With regard to your request for information on VOA and South Vietnamese capacity to broadcast into North Viet-Nam, VOA states that the Voice of America short-wave signal in North Viet-Nam is 100 per cent receivable in terms of programs and 90 per cent in terms of frequencies. There is no jamming. There are no frequencies rated as unsatisfactory. The medium wave broadcasts relayed from our transmitters in the Philippines are rated 100 per cent receivable in all respects.

The GVN broadcast capabilities to North Viet-Nam are as follows:

Radio Hue: Medium wave 20 KW, 670 KC, primary radius 48 miles, secondary radius 100 miles; short wave, 20 KW, 9670 KC, operates daily beamed to North Viet-Nam.

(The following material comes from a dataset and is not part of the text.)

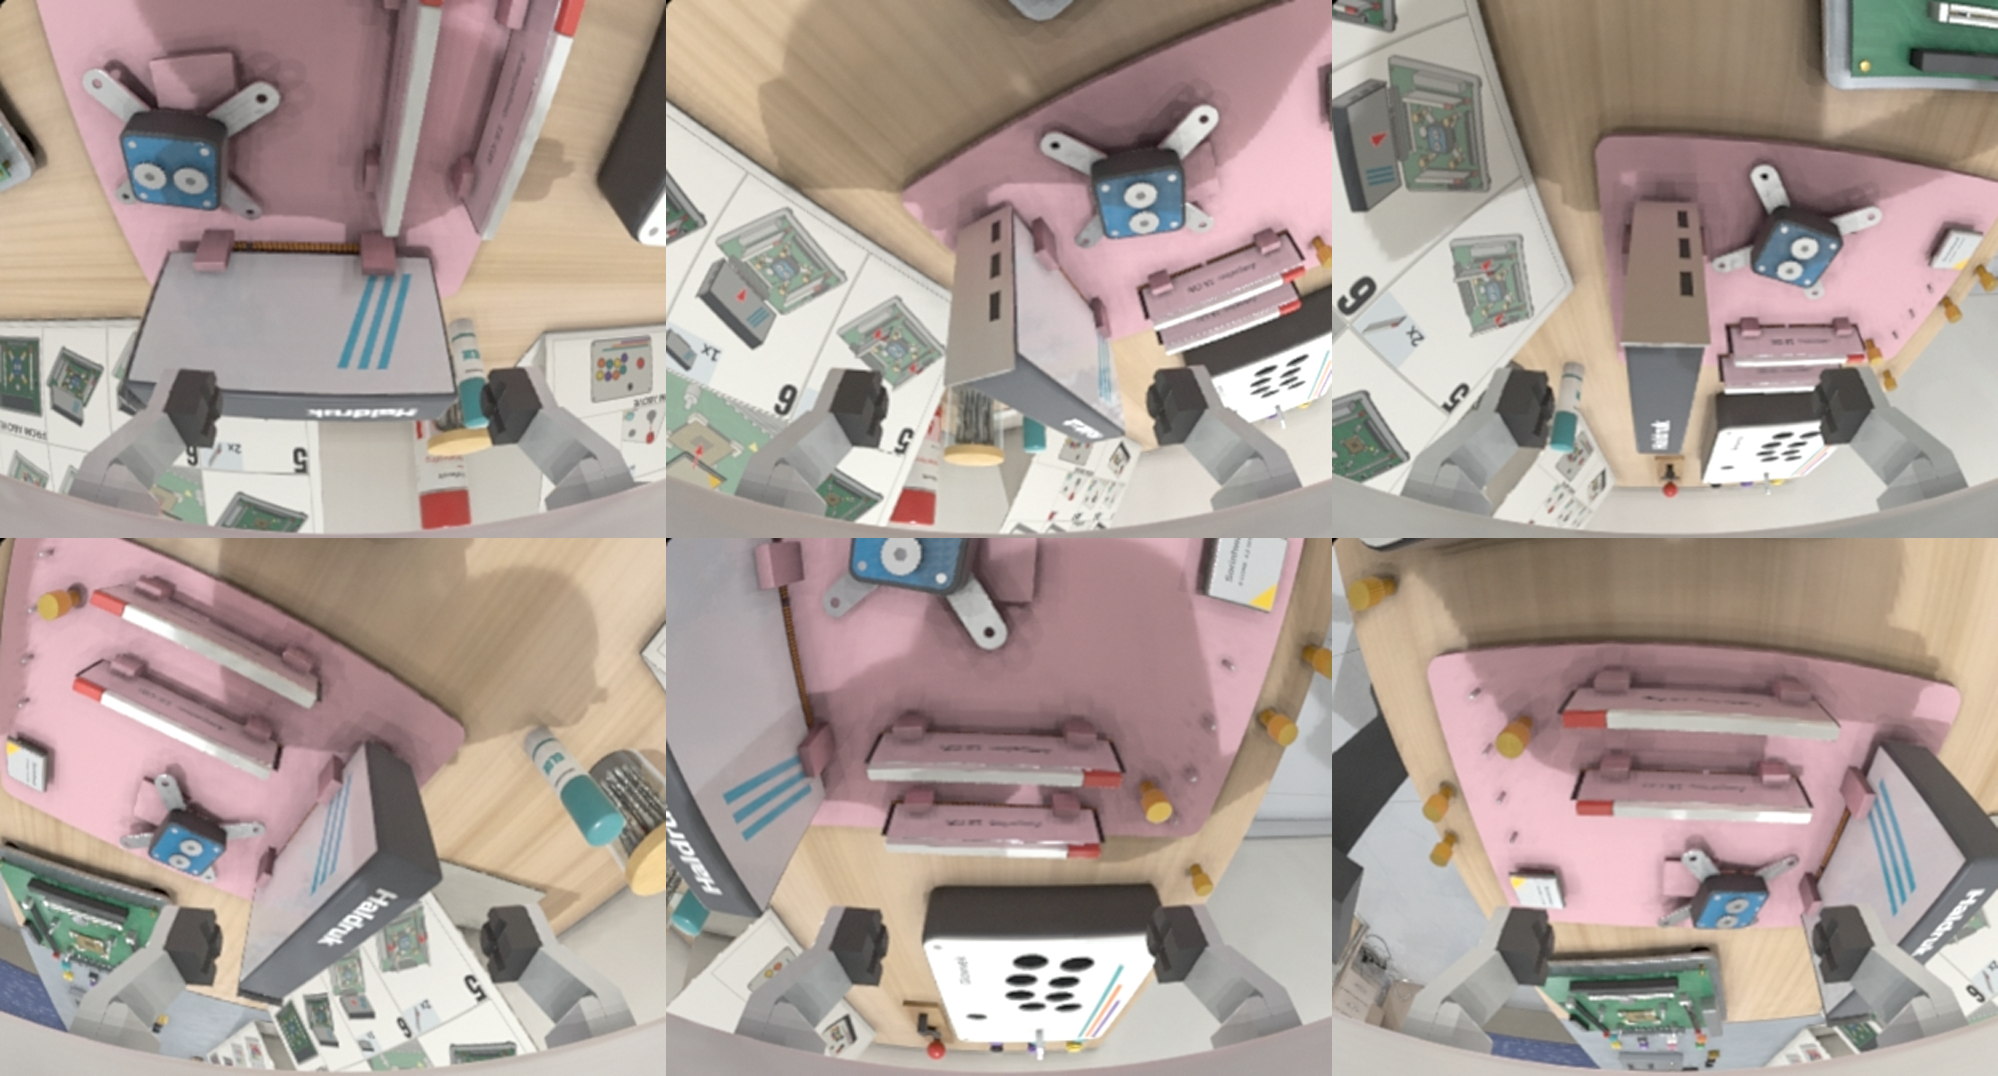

Saigon medium wave 50 KW, 870 KC. Primary radius 106 miles, secondary radius 200 miles plus. Short wave 40 KW, 7245 KC. There is no information available here on Republic of Viet-Nam’s broadcast reception in North Viet-Nam.4

Sincerely,

Edward R. Murrow5
  1. Source: National Archives, RG 306, DIRCTR Sub Files, 1963–69, Bx 6–29 63–69: Acc: #72A5121, Entry UD WW 257, Box 8, FIELD—Far East (IAF) 1963. Secret. Drafted by Tull on May 28. Cleared by Payeff, Bunce, and Anderson. Murrow’s letter is in response to a May 6 letter from Hilsman, in which Hilsman sought Murrow’s views on his suggestion of “a steady, low-key, and continuing propaganda campaign, particularly through Vietnamese media, to the effect that North Viet-Nam is falling increasingly under Communist Chinese influence.” According to Hilsman: “I suggest such a campaign could be carried on by highlighting every visit or program between North Viet-Nam and Communist China and by frequently citing the innumerable instances in Vietnamese history when the Chinese have sought to or have actually gained control of Viet-Nam.” (Ibid.) In an undated memorandum to Moore, transmitting a copy of Hilsman’s letter, Wilson termed Hilsman’s rationale “excellent” and requested that Moore draft a reply. (Ibid)
  2. Not found.
  3. Reference is to the border conflict between China and India that occurred in October and November 1962. For documentation, see Foreign Relations, 1961–1963, vol. XIX, South Asia, Documents 174214.
  4. In a July 12 letter, Hilsman replied to Murrow: “I agree that the program should be undertaken with all the care and caveats which your letter so clearly sets forth.” (National Archives, RG 306, DIRCTR Sub Files, 1963–69, Bx 6–29 63–69: Acc: #72A5121, Entry UD WW 257, Box 8, FIELD—Far East (IAF) 1963)
  5. Printed from a copy that bears this typed signature.